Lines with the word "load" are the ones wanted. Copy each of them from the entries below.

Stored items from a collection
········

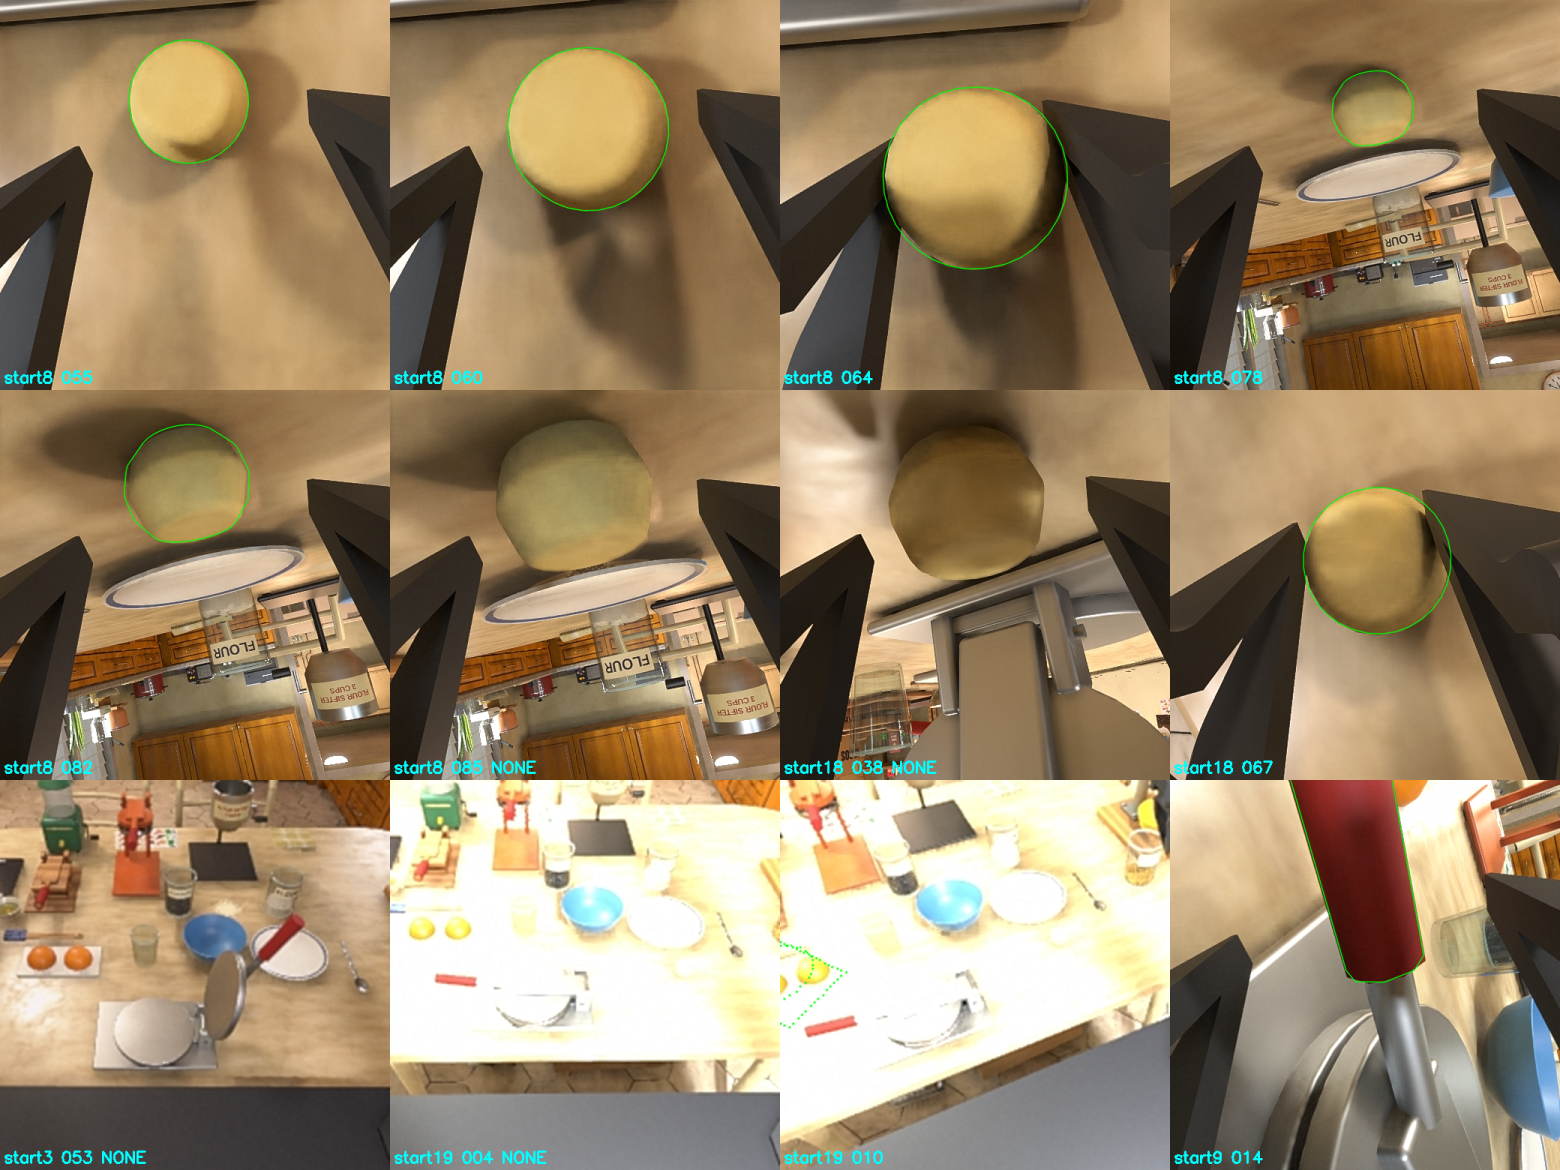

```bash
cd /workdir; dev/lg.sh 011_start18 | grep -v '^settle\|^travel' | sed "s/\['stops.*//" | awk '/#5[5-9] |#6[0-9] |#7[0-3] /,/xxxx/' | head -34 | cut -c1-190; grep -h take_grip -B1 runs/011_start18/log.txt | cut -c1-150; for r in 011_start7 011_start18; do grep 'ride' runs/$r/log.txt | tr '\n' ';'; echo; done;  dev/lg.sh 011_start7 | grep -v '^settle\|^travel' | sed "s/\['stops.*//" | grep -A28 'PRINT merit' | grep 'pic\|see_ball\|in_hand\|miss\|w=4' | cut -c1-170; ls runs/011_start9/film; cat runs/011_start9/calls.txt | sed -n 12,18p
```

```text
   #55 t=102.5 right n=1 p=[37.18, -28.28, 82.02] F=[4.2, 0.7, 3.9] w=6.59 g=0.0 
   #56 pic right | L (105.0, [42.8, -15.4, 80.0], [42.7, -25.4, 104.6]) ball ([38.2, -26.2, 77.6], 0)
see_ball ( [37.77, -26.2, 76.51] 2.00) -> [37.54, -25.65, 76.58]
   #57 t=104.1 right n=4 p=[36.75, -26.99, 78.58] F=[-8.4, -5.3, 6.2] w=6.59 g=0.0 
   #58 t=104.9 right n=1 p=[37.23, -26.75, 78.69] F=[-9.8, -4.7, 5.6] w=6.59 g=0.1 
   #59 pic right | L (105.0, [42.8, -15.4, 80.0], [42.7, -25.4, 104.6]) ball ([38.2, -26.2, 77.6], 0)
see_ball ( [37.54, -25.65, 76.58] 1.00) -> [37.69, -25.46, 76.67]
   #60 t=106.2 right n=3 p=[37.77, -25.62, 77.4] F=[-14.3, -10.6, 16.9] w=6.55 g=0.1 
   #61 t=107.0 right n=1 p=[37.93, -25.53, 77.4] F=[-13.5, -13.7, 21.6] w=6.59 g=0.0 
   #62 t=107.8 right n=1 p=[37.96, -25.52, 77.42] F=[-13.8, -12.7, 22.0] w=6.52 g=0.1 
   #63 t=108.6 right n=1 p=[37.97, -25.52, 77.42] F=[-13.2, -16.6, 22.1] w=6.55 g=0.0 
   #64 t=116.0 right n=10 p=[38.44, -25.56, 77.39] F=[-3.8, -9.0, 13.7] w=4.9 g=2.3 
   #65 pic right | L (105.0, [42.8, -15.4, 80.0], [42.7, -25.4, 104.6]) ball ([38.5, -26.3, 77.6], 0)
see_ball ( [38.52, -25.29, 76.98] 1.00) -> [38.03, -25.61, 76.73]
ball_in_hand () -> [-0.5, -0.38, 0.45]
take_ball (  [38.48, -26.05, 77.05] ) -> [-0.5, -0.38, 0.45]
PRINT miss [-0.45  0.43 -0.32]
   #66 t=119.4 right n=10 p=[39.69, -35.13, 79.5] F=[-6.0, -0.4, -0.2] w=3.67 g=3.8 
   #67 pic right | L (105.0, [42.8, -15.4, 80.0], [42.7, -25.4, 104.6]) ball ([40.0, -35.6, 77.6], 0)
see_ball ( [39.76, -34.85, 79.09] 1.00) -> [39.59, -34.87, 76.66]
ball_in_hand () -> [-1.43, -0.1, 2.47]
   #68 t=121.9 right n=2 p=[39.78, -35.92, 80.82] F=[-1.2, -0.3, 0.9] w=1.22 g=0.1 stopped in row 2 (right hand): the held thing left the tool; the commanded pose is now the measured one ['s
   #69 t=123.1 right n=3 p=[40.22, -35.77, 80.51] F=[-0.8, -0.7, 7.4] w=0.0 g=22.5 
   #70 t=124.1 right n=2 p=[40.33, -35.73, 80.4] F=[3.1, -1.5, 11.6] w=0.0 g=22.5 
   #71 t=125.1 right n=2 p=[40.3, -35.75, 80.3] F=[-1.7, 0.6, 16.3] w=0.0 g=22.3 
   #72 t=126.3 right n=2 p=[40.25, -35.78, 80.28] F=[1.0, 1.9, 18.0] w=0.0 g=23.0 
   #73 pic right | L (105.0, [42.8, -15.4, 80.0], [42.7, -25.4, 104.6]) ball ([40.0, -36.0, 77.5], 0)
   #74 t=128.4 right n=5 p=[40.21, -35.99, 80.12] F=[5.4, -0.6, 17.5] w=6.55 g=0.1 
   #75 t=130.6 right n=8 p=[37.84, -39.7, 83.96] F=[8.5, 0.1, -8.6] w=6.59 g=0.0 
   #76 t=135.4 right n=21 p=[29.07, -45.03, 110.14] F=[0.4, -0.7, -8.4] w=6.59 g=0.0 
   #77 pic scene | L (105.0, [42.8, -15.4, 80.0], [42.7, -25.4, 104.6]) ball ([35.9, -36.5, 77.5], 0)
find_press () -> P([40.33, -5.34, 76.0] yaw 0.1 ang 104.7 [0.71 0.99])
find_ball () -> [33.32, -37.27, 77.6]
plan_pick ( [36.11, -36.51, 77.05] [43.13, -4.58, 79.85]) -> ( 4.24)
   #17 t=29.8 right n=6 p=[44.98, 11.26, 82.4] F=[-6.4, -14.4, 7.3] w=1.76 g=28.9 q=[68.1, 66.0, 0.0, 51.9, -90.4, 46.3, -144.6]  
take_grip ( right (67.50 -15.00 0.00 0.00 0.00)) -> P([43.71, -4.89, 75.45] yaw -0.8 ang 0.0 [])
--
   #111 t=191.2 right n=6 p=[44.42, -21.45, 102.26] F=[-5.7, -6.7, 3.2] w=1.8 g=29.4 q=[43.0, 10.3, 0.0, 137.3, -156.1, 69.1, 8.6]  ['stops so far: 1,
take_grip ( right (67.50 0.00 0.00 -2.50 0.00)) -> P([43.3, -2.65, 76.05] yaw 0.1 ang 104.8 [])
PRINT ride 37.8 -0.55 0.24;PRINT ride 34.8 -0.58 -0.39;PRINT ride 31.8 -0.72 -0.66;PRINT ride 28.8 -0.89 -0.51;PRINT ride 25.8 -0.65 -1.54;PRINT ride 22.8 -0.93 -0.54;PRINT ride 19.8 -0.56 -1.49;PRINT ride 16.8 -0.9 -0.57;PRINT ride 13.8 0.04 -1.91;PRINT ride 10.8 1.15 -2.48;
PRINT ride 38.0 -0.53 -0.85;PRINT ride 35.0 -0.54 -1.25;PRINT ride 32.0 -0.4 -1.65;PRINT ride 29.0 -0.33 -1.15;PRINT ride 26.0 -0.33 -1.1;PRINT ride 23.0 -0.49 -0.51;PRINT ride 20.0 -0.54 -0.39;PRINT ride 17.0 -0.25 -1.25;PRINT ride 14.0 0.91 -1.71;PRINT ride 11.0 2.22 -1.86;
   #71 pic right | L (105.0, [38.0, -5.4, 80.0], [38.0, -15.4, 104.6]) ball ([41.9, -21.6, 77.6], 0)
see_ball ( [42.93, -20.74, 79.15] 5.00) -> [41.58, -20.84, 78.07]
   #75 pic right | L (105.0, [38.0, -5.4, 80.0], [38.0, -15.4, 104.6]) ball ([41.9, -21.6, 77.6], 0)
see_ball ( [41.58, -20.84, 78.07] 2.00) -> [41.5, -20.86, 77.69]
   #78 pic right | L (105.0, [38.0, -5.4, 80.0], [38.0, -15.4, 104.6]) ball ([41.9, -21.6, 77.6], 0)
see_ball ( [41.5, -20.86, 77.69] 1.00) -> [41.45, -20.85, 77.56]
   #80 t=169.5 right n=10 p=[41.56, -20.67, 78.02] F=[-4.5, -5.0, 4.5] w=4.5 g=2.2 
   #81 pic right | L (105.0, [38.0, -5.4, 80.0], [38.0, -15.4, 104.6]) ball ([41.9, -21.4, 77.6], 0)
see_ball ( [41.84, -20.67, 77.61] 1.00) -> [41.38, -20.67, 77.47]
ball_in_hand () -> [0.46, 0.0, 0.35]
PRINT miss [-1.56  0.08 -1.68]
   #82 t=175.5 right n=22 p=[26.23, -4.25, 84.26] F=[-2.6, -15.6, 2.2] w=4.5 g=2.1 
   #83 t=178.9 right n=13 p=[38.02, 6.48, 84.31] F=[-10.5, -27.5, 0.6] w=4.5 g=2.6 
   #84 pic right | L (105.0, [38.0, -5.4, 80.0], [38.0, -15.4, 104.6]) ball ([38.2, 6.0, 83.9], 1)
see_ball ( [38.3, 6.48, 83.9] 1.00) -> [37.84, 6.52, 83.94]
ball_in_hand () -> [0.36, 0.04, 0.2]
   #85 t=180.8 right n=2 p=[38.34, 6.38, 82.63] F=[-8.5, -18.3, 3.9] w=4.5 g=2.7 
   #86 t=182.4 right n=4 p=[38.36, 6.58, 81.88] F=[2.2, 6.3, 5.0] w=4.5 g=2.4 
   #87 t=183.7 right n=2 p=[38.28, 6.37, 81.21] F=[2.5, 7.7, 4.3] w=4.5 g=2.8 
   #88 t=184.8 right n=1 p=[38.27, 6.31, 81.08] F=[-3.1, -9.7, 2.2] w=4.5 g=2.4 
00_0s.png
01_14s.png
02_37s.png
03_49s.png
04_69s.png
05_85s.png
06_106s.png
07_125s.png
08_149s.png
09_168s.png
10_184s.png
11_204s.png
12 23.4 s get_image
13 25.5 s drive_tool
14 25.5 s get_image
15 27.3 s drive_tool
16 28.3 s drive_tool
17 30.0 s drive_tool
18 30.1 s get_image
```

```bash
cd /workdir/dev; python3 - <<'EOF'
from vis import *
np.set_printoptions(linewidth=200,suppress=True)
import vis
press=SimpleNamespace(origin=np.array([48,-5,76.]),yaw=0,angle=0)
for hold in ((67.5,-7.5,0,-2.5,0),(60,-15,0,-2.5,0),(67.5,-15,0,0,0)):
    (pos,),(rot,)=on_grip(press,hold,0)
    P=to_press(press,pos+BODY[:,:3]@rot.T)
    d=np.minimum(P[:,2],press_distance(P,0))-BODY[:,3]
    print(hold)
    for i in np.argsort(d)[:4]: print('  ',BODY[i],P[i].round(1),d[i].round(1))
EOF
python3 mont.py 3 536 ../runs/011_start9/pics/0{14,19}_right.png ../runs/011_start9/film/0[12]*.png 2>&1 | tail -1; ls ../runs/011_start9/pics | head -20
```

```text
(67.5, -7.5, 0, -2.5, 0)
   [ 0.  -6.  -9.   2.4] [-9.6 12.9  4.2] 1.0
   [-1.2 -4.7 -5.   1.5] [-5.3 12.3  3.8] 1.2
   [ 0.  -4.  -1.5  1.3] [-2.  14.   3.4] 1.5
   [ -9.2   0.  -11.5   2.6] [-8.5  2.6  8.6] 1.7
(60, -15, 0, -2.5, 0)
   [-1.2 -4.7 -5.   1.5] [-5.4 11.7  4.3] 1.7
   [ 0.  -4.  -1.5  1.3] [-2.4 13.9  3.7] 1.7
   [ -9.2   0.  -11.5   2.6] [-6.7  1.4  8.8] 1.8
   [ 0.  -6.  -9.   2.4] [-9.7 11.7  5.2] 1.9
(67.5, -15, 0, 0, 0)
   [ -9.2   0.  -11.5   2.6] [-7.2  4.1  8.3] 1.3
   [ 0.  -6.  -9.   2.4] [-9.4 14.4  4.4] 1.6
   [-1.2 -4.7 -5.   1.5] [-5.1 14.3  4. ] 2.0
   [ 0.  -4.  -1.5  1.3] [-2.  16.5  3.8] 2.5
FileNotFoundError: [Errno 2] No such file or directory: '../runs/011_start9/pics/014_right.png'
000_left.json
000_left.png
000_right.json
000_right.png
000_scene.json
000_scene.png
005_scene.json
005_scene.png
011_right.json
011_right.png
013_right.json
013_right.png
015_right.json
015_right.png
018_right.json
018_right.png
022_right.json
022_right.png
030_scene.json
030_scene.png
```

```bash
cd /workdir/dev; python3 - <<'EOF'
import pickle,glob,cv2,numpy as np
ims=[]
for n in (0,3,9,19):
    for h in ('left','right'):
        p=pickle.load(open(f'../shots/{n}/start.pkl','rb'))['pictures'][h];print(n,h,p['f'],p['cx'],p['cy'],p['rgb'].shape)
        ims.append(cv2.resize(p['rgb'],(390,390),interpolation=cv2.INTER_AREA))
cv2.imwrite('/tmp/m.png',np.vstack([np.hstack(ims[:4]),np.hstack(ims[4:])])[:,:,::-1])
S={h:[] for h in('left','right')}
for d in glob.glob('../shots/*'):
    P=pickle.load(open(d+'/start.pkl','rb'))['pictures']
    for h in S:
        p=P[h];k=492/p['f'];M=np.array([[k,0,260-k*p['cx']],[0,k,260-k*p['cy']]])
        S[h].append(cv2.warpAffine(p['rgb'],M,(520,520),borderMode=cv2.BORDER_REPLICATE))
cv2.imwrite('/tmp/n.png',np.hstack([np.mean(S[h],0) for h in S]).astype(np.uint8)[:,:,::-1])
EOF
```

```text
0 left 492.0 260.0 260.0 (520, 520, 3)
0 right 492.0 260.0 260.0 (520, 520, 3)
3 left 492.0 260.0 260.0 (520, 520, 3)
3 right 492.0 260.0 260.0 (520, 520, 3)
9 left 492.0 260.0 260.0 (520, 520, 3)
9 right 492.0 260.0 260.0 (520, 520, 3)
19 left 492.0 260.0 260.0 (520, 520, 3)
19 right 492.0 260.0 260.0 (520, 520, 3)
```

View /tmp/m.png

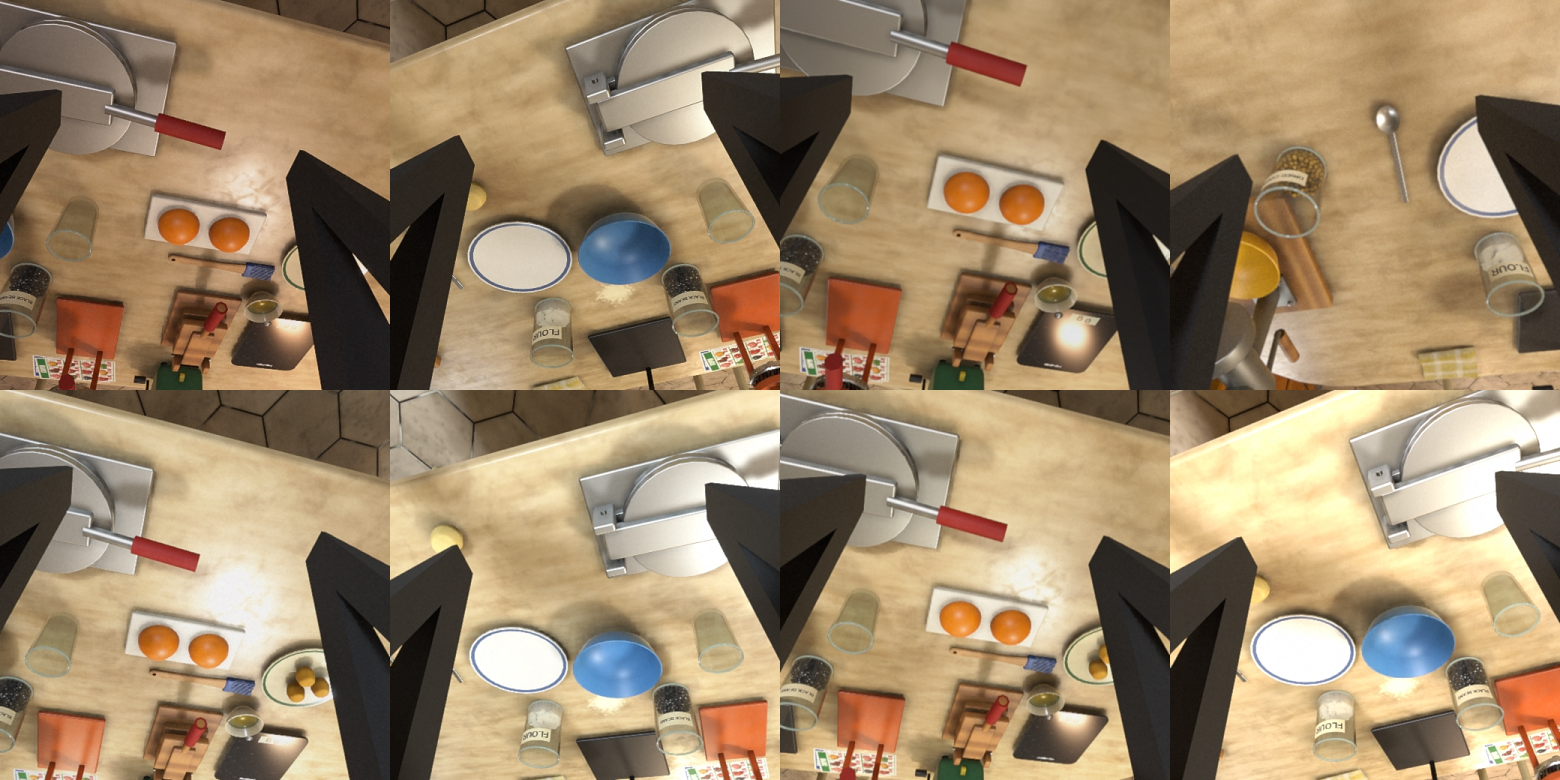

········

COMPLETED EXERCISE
        p=pickle.load(open(f'../shots/{n}/start.pkl','rb'))['pictures'][h];print(n,h,p['f'],p['cx'],p['cy'],p['rgb'].shape)
    P=pickle.load(open(d+'/start.pkl','rb'))['pictures']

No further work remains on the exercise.